We’ll pass over the curious new blue-glassy, neo-Brutalist Corbuncle (as in “Le Corbusier” and “carbuncle”) in Miami; a lofty pile of green glass in Buffalo in the shape of a bisected ellipse, with an adjacent pie-slice-shaped glass pavilion; or the depressingly boxy courthouse in Orlando, whose construction two federal judges who had served on the architect-selection panel sued unsuccessfully to prevent, on grounds that the selection process was rigged. The Times editorial advertises the Miami Corbuncle, but Kamin is more restrained, lauding instead the new federal office building in Oklahoma City (2005). This structure’s fragmented envelope is pierced by an elliptically curving glass wall terminated by a pie-slice portico sporting an array of skinny stilts. The portico is bling masquerading as symbolism. This is pretentious corporate architecture that would fit right into a suburban office park and bears no vital relationship to the nation’s tradition in federal architecture.

That tradition is predominantly classical. This official style was acknowledged by the government’s senior architect, then employed by the Treasury Department, in a 1901 report. He wrote: “The Department . . . decided to adopt the classic style of architecture for all buildings as far as it was practicable to do so, and it is believed that this style is best suited for Government buildings.

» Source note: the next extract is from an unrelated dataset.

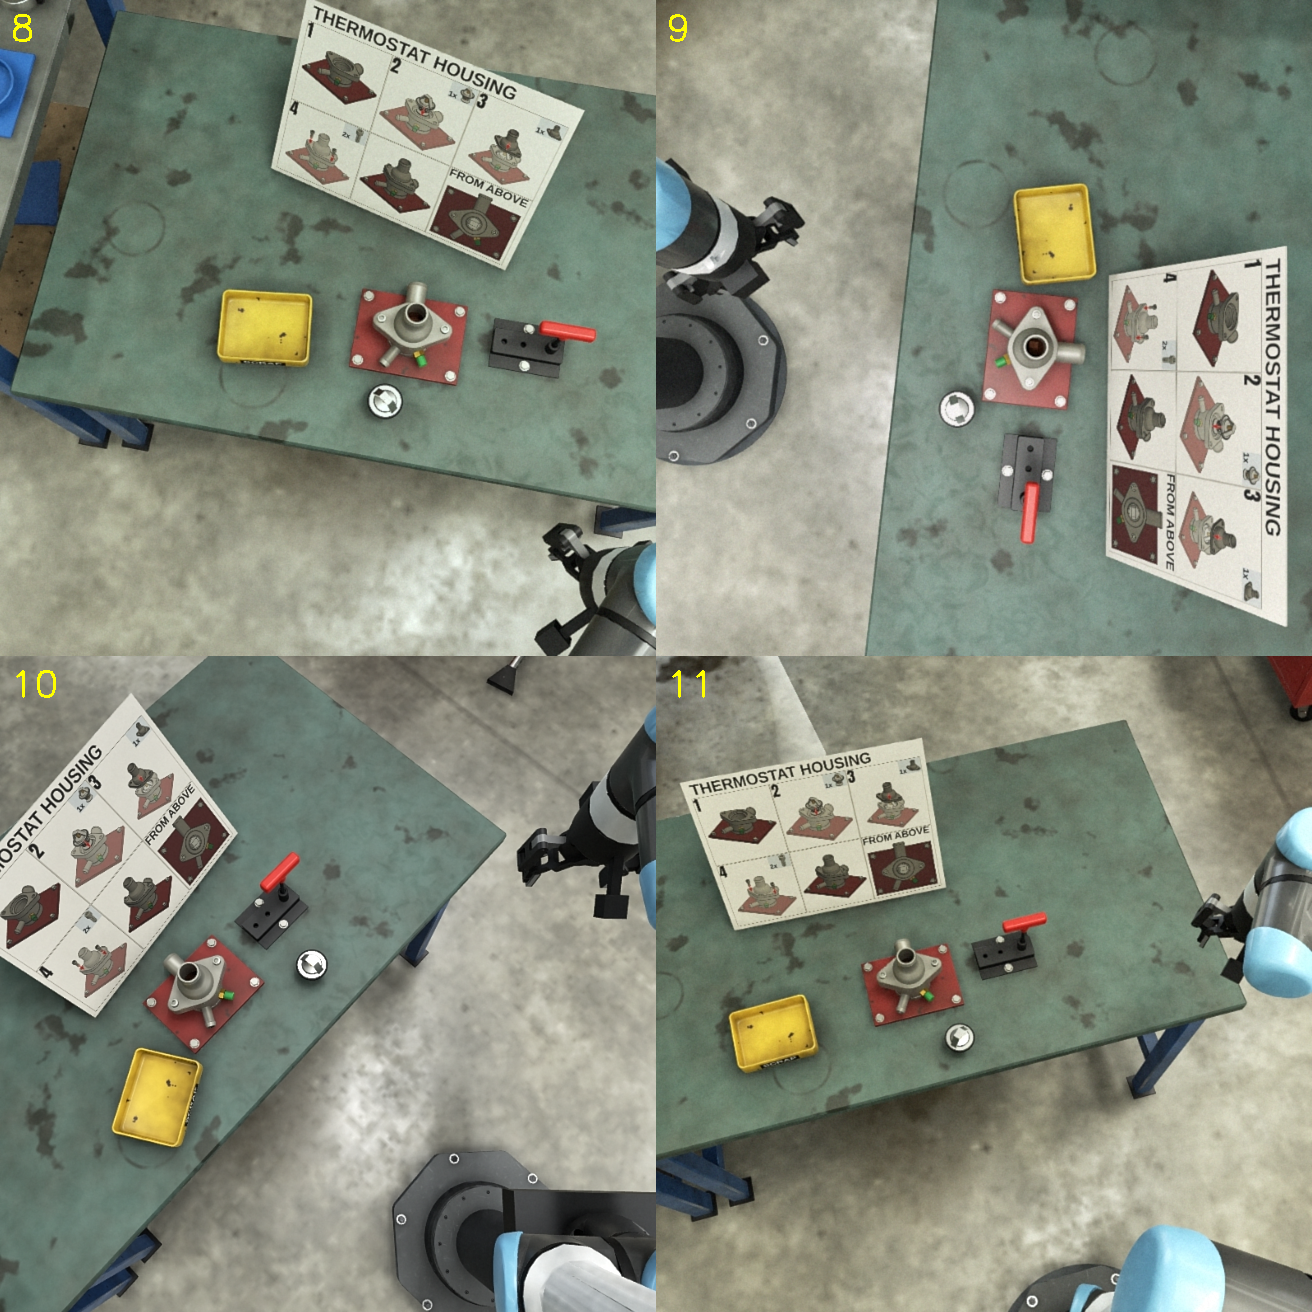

The experience of centuries has demonstrated that no form of architecture is so pleasing to the great mass of mankind as the classic, or some modified form of the classic.” As I recently explained in City Journal, the classical idiom engages us as embodied beings, rendering its idealization of structure symbolically resonant. This is why, in a 2007 AIA poll ranking the public’s favorite 150 buildings, John Russell Pope’s classical West Building at the National Gallery of Art ranked high, while I.M. Pei’s abstract and fragmented East Building (which modernist critics love) didn’t even make the cut.

Pope’s building speaks to people. It ennobles the art within. Kamin takes me to task for saying that modernist government buildings “fail to speak to the aspirations of ordinary citizens,” but my reply would be, first, to point to my imaginary Miesian LaSalle Street cityscape. What modernist could have created the enthralling vistas classically oriented architects created there? Not one. What modernist architect, or team of modernist luminaries, could give us the equivalent of a U.S. Capitol? We need to bear in mind that classicism is hardwired to engage the public at large, while modernism is more attuned to private sensibilities and personal identity. Where our federal architecture is concerned, that isn’t good enough.

There’s little reason to believe that Moynihan, who died in 2003, would have changed his mind about the general state of public architecture as a result of the Design Excellence program. In his book about modernist architecture, From a Cause to a Style (2007), Moynihan’s good friend Nathan Glazer wrote: “I believe that Moynihan, like so many of us, was no enthusiast of the breathless variety of innovative forms and materials and arrangements that are the trademarks of leading contemporary architects.”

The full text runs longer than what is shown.